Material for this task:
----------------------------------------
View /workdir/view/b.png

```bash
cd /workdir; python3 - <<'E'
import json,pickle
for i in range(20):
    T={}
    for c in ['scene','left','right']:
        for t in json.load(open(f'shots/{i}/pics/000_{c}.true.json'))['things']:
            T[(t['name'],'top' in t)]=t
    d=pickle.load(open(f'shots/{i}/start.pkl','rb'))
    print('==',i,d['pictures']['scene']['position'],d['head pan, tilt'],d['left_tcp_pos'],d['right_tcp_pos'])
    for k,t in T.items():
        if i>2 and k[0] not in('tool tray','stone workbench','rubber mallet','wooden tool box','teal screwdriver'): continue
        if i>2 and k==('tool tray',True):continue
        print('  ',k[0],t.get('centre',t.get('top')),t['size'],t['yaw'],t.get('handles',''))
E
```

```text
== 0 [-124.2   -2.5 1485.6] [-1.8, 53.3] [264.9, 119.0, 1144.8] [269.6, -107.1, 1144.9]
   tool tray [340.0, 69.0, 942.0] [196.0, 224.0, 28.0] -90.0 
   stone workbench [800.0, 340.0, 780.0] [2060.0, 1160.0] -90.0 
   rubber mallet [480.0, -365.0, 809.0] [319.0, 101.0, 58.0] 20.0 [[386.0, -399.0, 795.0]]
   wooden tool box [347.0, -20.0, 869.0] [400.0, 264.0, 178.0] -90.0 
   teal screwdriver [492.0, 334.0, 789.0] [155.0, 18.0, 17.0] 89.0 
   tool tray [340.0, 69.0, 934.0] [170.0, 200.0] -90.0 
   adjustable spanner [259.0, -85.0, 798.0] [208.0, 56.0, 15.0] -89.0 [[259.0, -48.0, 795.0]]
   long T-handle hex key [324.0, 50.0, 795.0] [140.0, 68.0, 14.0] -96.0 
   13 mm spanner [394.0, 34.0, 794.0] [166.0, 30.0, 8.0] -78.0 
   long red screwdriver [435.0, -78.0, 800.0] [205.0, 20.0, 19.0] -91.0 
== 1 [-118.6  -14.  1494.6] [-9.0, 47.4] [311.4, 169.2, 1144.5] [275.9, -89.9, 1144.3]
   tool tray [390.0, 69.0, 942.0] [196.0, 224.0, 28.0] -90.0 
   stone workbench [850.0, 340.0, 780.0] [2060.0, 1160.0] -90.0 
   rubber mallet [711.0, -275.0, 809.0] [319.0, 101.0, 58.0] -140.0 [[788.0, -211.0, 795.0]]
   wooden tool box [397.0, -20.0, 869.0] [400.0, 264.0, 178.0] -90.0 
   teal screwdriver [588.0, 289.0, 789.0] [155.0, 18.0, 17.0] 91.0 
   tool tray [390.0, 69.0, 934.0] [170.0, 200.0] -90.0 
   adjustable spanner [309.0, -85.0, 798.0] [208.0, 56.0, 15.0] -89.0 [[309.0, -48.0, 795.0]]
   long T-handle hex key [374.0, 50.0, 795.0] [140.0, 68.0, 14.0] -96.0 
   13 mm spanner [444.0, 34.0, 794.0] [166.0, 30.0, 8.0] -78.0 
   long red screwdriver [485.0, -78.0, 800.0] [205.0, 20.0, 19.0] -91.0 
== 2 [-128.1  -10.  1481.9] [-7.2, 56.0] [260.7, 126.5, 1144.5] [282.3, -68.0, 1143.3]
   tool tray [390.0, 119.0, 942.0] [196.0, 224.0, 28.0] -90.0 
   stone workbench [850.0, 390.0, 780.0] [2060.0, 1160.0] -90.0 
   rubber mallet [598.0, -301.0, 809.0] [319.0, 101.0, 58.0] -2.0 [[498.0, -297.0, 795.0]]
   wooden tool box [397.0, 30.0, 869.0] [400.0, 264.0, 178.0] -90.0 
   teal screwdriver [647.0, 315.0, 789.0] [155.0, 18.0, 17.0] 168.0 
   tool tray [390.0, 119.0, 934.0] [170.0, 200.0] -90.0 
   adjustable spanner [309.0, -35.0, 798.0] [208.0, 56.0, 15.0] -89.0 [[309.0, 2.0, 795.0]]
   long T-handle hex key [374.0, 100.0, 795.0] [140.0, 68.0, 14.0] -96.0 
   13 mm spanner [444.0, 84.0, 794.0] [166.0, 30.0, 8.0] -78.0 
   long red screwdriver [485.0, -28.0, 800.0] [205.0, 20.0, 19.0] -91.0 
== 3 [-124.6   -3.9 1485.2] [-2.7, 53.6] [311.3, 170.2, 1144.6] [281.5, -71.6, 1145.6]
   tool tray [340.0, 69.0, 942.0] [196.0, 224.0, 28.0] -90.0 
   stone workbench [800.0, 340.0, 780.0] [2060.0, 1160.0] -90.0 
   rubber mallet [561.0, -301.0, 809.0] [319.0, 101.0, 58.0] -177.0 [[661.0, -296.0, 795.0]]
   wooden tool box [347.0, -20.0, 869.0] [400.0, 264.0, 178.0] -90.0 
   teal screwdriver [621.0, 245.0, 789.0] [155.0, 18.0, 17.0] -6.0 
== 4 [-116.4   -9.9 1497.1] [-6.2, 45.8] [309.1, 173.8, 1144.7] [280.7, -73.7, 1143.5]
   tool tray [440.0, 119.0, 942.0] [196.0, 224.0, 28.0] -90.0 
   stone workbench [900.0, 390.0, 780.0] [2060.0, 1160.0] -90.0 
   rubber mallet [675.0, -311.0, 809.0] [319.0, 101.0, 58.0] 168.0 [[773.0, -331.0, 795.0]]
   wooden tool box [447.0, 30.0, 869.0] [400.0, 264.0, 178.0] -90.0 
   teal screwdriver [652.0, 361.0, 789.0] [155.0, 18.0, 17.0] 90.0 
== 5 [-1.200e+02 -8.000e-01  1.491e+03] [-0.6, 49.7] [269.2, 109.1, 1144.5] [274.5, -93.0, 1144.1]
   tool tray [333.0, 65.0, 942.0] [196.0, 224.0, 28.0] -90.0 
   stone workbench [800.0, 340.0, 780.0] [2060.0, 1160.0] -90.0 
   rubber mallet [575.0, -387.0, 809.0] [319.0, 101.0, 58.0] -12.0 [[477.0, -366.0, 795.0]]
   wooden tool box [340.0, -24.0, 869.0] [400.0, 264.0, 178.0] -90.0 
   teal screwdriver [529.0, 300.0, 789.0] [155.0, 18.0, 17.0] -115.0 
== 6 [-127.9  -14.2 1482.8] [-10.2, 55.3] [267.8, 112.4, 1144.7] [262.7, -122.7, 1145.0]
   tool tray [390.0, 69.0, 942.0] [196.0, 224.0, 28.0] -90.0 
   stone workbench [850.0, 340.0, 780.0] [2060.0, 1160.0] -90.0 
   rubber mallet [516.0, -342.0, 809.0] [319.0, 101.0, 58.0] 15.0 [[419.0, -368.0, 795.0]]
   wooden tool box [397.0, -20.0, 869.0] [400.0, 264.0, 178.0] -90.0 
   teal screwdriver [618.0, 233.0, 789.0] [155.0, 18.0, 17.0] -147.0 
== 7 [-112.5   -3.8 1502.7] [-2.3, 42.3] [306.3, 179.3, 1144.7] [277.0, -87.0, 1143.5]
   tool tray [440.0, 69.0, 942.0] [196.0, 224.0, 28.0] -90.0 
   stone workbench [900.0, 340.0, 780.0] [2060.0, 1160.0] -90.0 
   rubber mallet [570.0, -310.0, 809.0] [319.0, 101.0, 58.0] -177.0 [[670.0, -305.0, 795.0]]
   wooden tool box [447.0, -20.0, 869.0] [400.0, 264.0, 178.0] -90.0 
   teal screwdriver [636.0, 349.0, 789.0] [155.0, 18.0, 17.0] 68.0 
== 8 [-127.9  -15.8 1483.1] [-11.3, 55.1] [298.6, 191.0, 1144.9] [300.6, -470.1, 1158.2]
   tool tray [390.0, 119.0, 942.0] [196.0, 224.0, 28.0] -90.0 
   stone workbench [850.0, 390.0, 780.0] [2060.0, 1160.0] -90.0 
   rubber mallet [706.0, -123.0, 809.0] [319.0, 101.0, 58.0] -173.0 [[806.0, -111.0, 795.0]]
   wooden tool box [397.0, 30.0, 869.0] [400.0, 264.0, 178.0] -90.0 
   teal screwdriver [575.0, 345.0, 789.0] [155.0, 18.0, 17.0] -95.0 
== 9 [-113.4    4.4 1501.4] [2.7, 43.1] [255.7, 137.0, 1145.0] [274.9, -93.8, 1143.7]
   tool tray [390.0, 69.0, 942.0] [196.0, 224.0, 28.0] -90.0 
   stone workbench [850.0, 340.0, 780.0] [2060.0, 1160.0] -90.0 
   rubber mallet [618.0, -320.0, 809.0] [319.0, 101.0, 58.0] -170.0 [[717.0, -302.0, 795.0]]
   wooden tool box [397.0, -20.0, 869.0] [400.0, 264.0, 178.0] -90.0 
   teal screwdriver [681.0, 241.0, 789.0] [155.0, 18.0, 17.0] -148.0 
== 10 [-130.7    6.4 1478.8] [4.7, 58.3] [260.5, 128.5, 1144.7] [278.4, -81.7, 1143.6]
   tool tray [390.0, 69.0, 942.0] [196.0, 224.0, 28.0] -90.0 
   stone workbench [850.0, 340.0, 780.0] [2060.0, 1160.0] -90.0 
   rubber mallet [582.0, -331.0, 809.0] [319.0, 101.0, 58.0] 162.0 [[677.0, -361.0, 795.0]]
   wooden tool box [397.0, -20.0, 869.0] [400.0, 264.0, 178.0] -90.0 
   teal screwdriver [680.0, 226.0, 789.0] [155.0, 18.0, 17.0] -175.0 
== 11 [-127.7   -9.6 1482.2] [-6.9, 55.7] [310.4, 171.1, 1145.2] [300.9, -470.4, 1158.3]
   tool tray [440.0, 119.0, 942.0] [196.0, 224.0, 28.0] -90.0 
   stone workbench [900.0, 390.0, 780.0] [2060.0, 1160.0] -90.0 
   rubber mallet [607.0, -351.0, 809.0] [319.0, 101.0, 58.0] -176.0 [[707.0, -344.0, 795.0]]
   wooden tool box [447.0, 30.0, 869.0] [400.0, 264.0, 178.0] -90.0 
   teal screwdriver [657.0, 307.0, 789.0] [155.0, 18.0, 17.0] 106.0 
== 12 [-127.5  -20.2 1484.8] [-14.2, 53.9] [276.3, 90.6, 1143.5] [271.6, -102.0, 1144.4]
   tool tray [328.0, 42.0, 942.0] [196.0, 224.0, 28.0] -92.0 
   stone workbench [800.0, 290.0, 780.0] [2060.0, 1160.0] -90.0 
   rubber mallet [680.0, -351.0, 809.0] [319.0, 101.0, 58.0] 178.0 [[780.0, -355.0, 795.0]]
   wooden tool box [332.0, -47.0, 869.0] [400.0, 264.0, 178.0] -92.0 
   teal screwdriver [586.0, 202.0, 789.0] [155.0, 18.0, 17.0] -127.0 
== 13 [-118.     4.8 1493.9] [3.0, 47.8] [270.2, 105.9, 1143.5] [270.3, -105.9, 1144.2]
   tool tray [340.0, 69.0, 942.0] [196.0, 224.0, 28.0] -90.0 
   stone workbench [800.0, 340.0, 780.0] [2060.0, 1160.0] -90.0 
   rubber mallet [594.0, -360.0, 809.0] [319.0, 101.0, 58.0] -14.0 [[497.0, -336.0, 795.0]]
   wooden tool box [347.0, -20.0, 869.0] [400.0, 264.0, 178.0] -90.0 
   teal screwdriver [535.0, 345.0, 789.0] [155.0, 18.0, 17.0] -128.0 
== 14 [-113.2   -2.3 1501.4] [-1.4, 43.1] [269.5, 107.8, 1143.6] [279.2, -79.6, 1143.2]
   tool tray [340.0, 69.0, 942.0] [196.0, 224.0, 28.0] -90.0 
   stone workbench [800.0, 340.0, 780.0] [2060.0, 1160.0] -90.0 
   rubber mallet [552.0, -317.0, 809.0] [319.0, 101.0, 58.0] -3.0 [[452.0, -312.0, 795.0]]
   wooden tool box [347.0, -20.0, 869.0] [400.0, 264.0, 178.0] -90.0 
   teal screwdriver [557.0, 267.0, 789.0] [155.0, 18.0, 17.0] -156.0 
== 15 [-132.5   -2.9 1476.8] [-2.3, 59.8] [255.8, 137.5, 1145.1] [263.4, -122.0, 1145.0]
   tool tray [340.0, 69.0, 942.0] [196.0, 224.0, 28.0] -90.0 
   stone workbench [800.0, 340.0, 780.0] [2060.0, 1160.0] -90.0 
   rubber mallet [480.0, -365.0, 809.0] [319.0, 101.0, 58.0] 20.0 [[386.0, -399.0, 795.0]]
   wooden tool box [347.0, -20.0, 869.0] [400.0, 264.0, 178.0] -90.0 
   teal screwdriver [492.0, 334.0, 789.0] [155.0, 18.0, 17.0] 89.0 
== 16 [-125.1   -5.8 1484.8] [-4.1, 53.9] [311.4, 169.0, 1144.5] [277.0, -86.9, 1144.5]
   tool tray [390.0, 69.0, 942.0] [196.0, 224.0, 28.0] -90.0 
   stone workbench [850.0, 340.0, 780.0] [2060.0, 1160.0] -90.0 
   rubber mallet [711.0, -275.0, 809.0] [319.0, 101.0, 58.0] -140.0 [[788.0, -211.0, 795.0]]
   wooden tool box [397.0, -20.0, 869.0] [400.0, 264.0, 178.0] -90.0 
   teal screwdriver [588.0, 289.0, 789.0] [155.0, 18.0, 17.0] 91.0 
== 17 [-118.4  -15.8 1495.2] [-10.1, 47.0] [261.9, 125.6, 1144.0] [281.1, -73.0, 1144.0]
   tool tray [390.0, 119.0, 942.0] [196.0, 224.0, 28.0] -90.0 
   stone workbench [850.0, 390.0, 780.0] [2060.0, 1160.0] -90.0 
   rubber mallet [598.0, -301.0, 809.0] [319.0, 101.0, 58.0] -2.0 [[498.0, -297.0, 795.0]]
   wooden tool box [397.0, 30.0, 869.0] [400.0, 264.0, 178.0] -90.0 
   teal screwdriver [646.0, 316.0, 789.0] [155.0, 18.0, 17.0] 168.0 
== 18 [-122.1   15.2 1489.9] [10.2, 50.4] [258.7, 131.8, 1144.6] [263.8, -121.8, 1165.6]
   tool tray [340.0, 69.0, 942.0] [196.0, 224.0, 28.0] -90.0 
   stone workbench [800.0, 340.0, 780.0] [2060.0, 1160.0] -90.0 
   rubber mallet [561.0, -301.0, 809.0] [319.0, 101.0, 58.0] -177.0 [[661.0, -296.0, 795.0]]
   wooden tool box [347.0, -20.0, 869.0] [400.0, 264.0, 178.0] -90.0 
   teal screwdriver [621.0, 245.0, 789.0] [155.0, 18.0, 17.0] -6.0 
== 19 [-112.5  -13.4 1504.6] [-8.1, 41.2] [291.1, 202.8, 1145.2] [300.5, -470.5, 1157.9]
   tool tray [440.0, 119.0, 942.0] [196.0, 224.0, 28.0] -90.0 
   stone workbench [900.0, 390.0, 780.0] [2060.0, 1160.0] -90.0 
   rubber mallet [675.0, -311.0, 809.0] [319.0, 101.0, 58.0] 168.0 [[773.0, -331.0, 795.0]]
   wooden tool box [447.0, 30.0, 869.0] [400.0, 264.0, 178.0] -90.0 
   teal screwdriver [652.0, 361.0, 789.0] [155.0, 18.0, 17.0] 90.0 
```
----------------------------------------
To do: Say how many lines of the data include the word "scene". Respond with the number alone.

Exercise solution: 2